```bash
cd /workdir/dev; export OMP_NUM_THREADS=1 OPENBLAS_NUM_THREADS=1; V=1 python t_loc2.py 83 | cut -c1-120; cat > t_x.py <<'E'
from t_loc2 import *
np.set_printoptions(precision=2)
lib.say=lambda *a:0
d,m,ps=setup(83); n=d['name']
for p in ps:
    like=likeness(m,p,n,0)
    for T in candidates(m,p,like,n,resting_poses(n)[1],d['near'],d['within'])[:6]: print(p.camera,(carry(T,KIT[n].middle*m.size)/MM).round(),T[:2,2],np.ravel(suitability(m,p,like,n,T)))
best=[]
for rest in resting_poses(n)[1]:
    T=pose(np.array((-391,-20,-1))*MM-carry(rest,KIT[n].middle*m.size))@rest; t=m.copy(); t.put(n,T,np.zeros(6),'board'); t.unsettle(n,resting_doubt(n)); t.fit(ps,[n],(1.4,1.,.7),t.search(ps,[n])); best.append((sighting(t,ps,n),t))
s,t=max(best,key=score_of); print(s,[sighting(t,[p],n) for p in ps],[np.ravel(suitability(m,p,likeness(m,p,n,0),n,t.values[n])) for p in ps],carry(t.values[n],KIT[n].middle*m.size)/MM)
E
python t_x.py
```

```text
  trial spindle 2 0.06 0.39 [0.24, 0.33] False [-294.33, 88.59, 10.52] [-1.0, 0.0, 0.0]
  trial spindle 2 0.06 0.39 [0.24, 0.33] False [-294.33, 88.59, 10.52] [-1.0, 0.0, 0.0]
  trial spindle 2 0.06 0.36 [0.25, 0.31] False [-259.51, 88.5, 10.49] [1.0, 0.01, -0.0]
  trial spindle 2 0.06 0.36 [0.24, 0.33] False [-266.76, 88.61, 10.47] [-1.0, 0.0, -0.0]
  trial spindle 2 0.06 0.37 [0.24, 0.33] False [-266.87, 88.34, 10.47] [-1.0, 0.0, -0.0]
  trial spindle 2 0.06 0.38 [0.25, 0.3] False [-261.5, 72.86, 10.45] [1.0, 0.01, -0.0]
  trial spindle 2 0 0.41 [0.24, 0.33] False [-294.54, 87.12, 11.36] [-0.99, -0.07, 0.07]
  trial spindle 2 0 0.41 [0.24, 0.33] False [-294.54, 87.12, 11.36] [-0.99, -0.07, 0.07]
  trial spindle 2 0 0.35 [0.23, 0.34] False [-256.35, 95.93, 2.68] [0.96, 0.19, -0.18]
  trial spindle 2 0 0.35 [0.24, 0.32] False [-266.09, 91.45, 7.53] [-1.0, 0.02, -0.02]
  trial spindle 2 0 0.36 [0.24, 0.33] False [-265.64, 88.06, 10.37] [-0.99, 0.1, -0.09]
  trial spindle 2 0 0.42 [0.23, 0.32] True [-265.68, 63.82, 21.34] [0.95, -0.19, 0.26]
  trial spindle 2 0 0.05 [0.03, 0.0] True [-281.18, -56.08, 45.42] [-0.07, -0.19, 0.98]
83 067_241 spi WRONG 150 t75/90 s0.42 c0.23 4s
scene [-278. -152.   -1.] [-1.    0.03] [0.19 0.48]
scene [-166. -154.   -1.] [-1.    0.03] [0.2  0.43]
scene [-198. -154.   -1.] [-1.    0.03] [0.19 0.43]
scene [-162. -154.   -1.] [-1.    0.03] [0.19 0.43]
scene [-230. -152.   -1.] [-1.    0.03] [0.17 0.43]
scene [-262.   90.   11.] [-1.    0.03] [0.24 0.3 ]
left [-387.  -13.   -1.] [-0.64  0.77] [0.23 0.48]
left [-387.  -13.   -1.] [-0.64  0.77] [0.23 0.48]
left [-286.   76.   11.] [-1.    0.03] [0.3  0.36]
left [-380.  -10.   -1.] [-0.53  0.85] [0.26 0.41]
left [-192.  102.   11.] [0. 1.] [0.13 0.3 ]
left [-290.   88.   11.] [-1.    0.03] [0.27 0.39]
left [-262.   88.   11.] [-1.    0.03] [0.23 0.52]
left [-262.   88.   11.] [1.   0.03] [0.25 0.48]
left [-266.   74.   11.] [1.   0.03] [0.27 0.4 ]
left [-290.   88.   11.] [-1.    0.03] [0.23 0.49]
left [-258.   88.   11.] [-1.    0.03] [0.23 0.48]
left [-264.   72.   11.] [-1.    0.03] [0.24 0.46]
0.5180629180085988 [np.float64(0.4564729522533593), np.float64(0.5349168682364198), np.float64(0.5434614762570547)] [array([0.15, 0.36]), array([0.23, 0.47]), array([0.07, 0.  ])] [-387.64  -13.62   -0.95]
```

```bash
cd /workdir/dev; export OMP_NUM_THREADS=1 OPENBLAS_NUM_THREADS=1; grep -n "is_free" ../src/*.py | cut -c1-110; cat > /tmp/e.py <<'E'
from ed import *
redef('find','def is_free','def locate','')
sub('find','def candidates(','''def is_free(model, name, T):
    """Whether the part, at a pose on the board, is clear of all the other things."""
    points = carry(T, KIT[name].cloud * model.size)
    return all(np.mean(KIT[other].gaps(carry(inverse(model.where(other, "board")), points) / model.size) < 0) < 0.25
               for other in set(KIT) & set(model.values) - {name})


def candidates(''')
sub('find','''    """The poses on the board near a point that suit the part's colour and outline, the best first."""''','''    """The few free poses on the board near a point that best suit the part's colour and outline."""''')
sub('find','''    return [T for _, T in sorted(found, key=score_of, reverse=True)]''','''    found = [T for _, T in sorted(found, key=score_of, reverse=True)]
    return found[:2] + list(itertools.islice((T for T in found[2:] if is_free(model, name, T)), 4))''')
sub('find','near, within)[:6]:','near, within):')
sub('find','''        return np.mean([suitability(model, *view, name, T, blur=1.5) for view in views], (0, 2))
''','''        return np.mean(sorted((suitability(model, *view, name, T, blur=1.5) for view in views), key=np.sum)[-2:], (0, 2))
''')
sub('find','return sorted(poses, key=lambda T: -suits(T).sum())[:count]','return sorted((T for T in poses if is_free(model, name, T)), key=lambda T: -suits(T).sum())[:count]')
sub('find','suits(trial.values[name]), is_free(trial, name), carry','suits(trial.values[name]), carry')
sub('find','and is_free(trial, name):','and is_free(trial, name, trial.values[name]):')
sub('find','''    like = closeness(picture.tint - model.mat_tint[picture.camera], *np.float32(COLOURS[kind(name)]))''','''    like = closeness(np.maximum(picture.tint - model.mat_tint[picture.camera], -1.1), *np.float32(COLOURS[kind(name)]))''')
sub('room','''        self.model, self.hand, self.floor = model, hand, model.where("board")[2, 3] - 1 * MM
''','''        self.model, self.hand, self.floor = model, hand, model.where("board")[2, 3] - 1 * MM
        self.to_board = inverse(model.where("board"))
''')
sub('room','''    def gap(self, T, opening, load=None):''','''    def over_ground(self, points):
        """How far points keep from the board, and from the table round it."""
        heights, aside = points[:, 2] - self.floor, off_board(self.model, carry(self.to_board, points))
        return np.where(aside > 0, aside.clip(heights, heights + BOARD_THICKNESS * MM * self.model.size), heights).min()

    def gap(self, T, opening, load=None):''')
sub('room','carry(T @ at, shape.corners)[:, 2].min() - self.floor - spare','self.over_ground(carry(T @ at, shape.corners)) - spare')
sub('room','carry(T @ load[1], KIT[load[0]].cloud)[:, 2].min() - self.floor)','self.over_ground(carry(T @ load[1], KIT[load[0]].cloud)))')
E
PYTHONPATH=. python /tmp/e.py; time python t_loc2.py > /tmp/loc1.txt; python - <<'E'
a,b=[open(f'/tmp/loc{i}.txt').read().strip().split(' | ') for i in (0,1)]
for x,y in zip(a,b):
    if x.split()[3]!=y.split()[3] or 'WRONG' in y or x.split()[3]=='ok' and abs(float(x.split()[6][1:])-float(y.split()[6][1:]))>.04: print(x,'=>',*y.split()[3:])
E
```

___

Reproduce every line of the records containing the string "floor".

sub('room','''        self.model, self.hand, self.floor = model, hand, model.where("board")[2, 3] - 1 * MM
''','''        self.model, self.hand, self.floor = model, hand, model.where("board")[2, 3] - 1 * MM
        heights, aside = points[:, 2] - self.floor, off_board(self.model, carry(self.to_board, points))
sub('room','carry(T @ at, shape.corners)[:, 2].min() - self.floor - spare','self.over_ground(carry(T @ at, shape.corners)) - spare')
sub('room','carry(T @ load[1], KIT[load[0]].cloud)[:, 2].min() - self.floor)','self.over_ground(carry(T @ load[1], KIT[load[0]].cloud)))')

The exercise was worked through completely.